Larsson Matz
Clinical Health Promotion Centre, Lund University, 22100 Lund, Sweden.
School of Health and Medical Sciences, Örebro University, 70182 Örebro, Sweden.
Animals (Basel). 2024 Jul 5;14(13):1984. doi: 10.3390/ani14131984.
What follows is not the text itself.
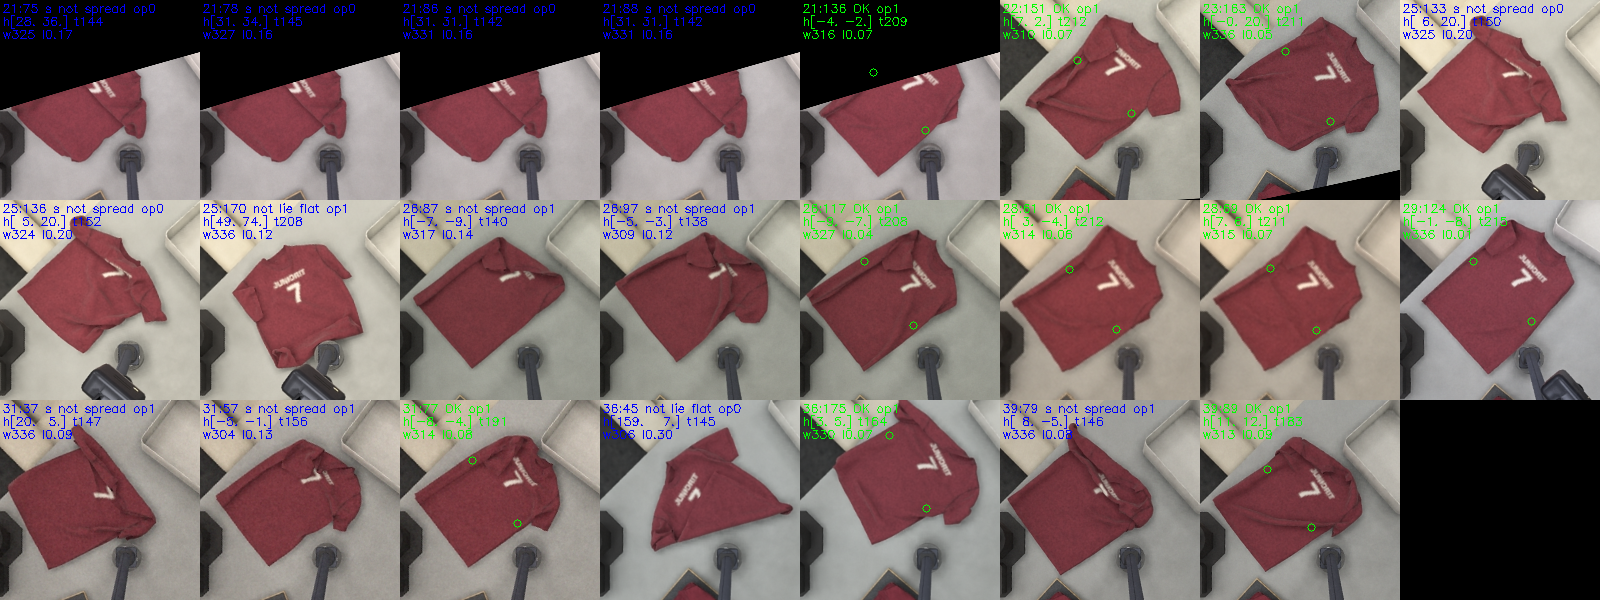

The suggests that schooling can result in several benefits. (1) The acoustic pattern (AP) (pressure waves and other water movements) produced by swimming are likely to serve as signals within fish shoals, communicating useful spatial and temporal information between school members, enabling synchronized locomotion and influencing join, stay or leave decisions and shoal assortment. (2) Schooling is likely to reduce the masking of environmental signals, e.g., by auditory grouping, and fish may achieve windows of silence by simultaneously stopping their movements. (3) A solitary swimming fish produces an uncomplicated AP that will give a nearby predator's lateral line organ (LLO) excellent information, but, if extra fish join, they will produce increasingly complex and indecipherable APs. (4) Fishes swimming close to one another will also blur the electrosensory system (ESS) of predators. Since predators use multimodal information, and since information from the LLO and the ESS is more important than vision in many situations, schooling fish may acquire increased survival by confusing these sensory systems. The combined effects of such predator confusion and other acoustical benefits may contribute to why schooling became an adaptive success. A model encompassing the complex effects of synchronized group locomotion on LLO and ESS perception might increase the understanding of schooling behavior.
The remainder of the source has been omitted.